My goal was to get back to what I recognized as my real self, to get back to loving my body, to get back to feeling good about sex, to get back to feeling the same about black people because it was a black guy who raped me, so that was important. And I did, and that was healing. Awhile later I wrote about it, which was more healing. And then – though fearful – I read what I wrote to my workshop group thinking maybe they wouldn’t want to be my friends anymore if they knew, but I was brave and I did it. And they were right there for me. They commented on the style and the substance just like they would have done for anything else, and that was healing. And then I found myself able to talk about having been raped in a class, and that was healing. So many stages of healing, but all were possible because at my foundation, I’m comfortable with myself as a woman.

Thank you for sharing that with me. I’m so sorry that happened to you.

It happens to a lot of people. And I wish that women who have been raped, and men who have been raped, could find ways of not carrying that trauma around for the rest of their lives, which many people do.

I was curious about the healing aspect as well. Is there a difference between healing for you and the healing you’re trying to do for your audience?

I wrote a little essay on poetry and healing that was in American Poetry Review about a year ago, and I realized that that healing is different than curing in that you can’t make the loss go away; you can’t make the suffering go away – it’s there forever. But poetry of healing, it seems to me, has to acknowledge the reality of suffering. It can’t be “get well soon!” It can’t just be cheerful. It has to go into the pain, the suffering, the illness, to get through it. There is something about acknowledging a reality that is somehow healing in itself. That you name it and you contain it in that way, instead of it imprisoning you. 

III. On Defining Feminists

Do people ever try and tell you what your work is about?

Sometimes I get silly reviews. Does that happen to you? Do people tell you what your work is about?

Well, not yet! I think it’s interesting how writers, women writers in particular, can get put into boxes where they’re not allowed to write about more than one thing. Have you ever experienced that? 

Oh Yeah! When I was 20-something in graduate school we had a visiting esteemed poet, and all of us grad students getting Ph.D.s in literature were able to give him a set of our poems and have a meeting with him. My poems were very naive. I thought they were bold. They were very naive. And the visiting poet thumbed through and stopped at one where the speaker was in bed with someone and they weren’t doing anything, but a shaft of light was coming through the blinds. And he said: “You women poets are very graphic, aren’t you?” With a little, barely discernible shiver of distaste. I knew instantly that he didn’t like it that I was a woman writing at all about the body. I had never heard the phrase ‘women poets’ before, and I had kind of a split-screen experience. One half was “Oh he doesn’t like my poetry and I want to run out of the room right now and go home and put my head under the pillow.” The other half was smoke coming out of my ears: “Yes! That’s right! We women poets are graphic!” Just like that, he had defined me negatively, and I flipped it. I defined it assertively. There is something to be said for the motivation of I’ll show you, you son-of-a-something. It was a moment of revelation for me, both of what I was and what I was up against. 

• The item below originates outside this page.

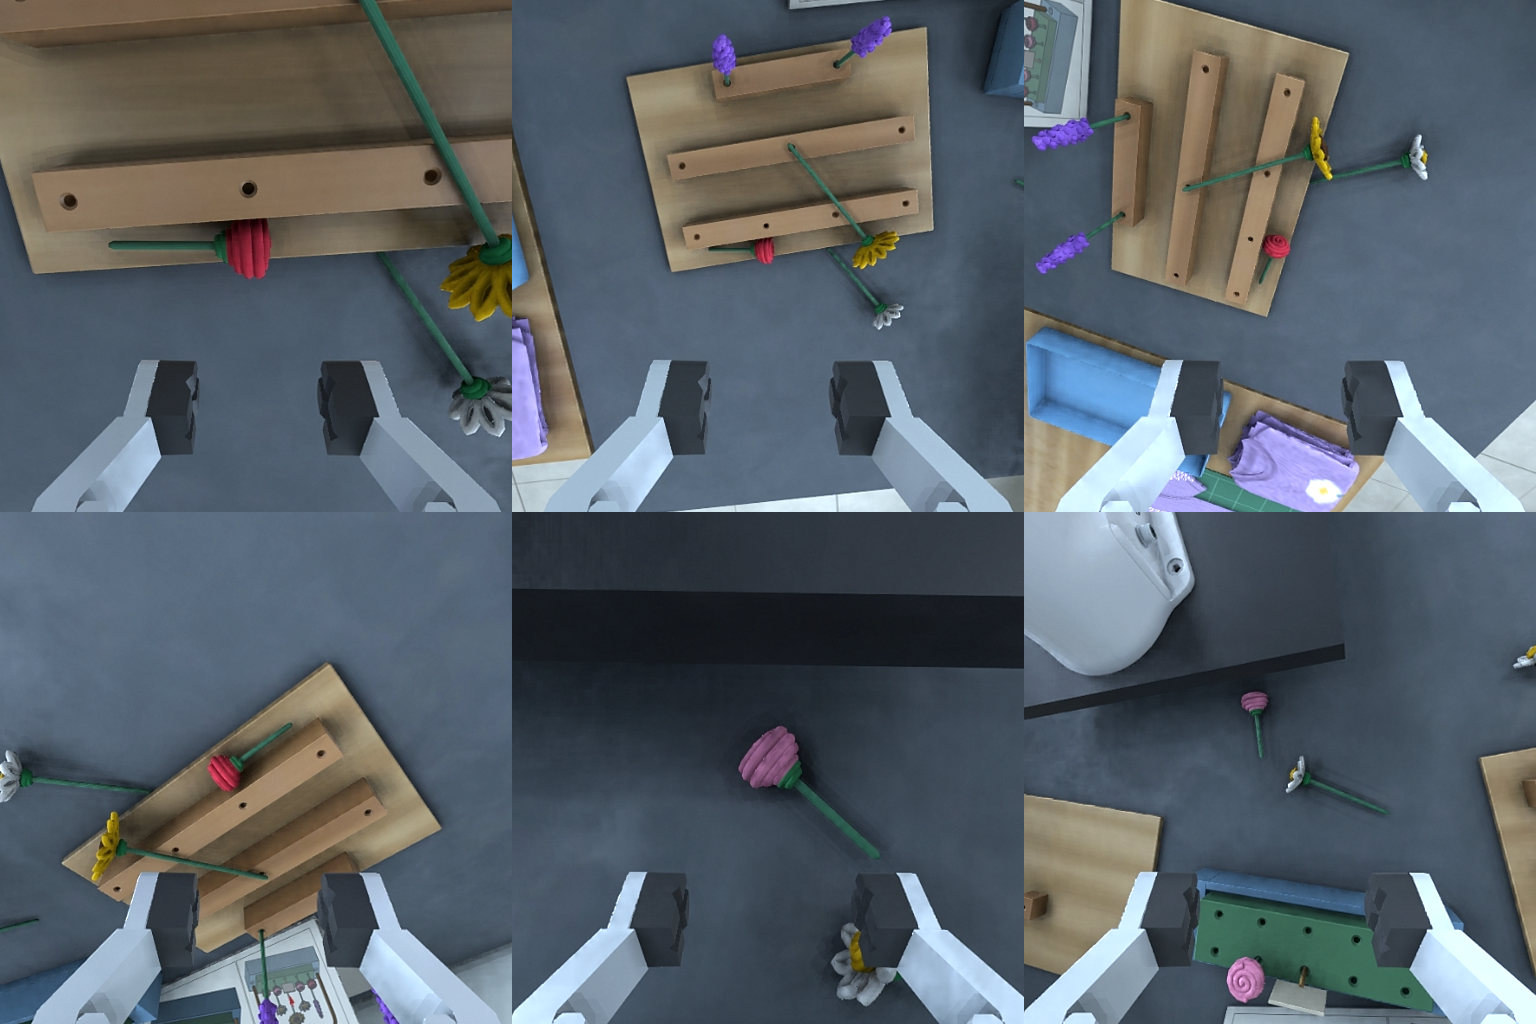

Earlier today you were talking about how some people would label you as feminist – which you are – but they thought of it as something narrow and you thought of it as something broad. Could you elaborate on that for me a little bit?

I think of being feminist as being inclusive, not exclusive. I think of being feminist as whenever I’m confronted with some kind of either/or, black or white,  how I like to say “Both, and.” Give me one of this and one of that! Same as I do with the whole issue of form.  I like to think of feminism as what, hopefully, will ultimately make a better world for all of us. I don’t know which is harder to fight in a culture, whether sexism or racism is more damaging, more traumatic, more harmful, more pernicious – they both are. They’re not the same thing, but they’re both the biggest things we have to fight. Both, and.